Friday 18 October 2013

David Shrigley, 2013 Turner prize nominee. CPS Oct 2013.

45 year old David Shrigley is one of this years Turner prize nominees for his exhibition 'Brain Activity' at the Hayward gallery in London.
Looking at Shrigley's work it soon becomes clear that his passion is producing cartoons through a range of mediums including paintings drawings, sculpture, text, photography and animation. his deliberately badly drawn images play with the everyday and the obvious and present them to us in their simplest form, each laced with comedy subtitles or darker, sinister undertones. 


There's no doubt these images are entertaining to look at and a lot really make you laugh out loud but this can be said of thousands of comic strips in magazines and papers which begs the question:
Is this worthy of a Turner prize nomination?
I'm sure Shrigley would argue the fact that he is a trained artist and this in itself makes his work art, but scribbled stick men and witty text will not please everyone and Shrigley's work is far from unique. 

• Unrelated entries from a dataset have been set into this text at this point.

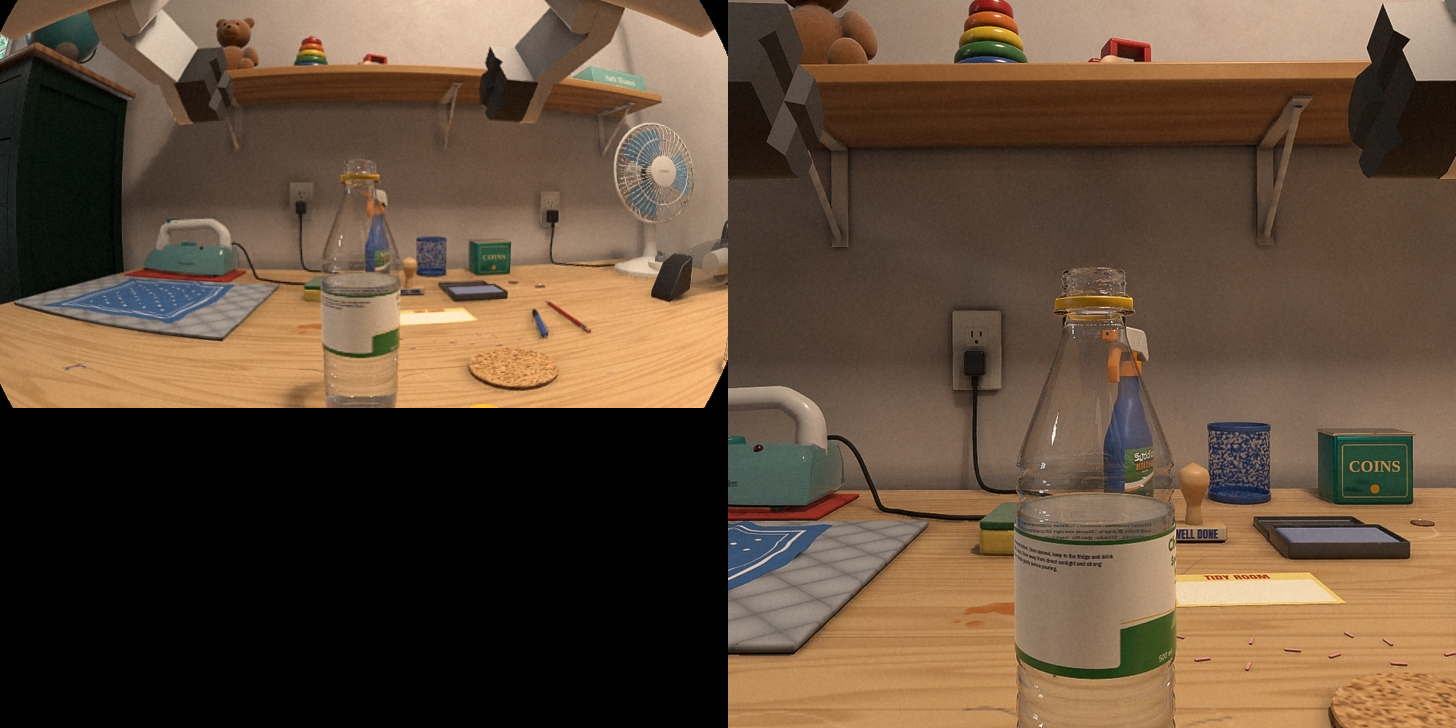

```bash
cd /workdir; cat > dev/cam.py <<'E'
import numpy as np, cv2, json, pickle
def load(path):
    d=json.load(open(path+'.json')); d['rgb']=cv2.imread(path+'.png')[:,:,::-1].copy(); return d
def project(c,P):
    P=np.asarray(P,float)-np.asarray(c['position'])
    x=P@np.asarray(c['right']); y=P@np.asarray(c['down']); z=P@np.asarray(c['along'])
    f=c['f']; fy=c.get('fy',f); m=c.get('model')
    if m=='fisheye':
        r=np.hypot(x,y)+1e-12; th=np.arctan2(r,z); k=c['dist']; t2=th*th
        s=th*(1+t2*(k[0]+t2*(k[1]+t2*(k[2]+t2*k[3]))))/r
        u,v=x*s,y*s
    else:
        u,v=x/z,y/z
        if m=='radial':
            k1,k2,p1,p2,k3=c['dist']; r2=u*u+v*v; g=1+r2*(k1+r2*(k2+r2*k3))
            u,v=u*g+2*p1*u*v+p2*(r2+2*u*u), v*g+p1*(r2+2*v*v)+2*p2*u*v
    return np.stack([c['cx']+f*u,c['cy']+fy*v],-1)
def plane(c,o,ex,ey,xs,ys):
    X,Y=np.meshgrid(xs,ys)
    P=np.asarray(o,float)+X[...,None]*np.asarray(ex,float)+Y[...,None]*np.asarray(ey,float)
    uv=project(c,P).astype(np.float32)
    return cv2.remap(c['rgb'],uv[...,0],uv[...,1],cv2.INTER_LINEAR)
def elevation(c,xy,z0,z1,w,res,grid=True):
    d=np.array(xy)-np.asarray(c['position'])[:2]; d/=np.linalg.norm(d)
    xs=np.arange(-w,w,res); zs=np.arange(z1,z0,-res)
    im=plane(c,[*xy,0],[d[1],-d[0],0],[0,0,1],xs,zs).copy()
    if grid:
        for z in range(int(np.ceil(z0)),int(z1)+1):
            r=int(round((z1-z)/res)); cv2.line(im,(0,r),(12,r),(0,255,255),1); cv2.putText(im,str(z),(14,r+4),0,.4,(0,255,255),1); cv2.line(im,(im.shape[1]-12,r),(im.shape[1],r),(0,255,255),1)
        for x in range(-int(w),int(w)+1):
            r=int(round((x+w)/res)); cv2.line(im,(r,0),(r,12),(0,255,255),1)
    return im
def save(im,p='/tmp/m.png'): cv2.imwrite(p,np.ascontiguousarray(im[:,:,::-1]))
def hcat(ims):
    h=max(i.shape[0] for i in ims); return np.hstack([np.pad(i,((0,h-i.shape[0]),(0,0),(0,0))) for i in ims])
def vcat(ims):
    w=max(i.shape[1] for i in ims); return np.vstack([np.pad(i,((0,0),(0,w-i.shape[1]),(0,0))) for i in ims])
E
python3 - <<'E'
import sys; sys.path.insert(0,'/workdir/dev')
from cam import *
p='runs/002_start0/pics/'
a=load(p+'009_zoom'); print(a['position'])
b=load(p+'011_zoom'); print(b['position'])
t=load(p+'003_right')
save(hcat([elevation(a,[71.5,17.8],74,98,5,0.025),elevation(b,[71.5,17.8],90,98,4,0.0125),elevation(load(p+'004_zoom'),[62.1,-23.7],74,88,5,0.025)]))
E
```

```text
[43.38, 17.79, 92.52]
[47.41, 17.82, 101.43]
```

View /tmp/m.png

Shrigley's photographs are produced in the same simplistic, non-technical form as his drawings. 
'Severed Hand', a snapshot of a hand chopped at the wrist and laying on the floor seems pretty boring until you notice the two eyes stuck above the thumb making a small face. Suddenly the image becomes fun, but is it art? Does the image warrant a space on the gallery wall as part of a major show? 
In Shrigley's world it does and in one interview when asked how he would explain his work to someone who didn't understand it he simply stated "I wouldn't".

His exhibitions always pull a crowd and his work sells and is often featured in magazines & newspapers and he classes himself as a fine artist, making a living from his work. 


Shrigley's combination of image, text, visual jokes and animations are simple to look at and digest. He comes across as a sort of monty python/stand up comedian of the art world but from his comments you get the feeling he's not annoyed by not being taken too seriously. "I feel I'm taken far more serious than I should be anyway" he says in his Time out interview "my work is filed in the humour section of bookshops but also in the fine art section so i've got my feet in both camps. I'm very lucky".

Leaving art school with a very poor mark Shrigley says it was all due to his tutors not understanding what he was trying to do "I just don't think they knew anything about art!"he says " I think they thought I was doing something inappropriate". 
Regardless of this he went on to have work regularly featured in the Guardian, Harpers and Queen, Independant on Sunday and has made music videos for bands such as Blur. He has established himself as a working artist and someone to be watched in the future. Not bad for someone who almost failed art school.


David Shrigley makes us ask the all important question 'Do we like his work or not, Is it really art?' 
Personally I like it all, but I'm not sure whether its due to the comedy value or the artistic value?
Either way I think he's guaranteed himself a future in the art world.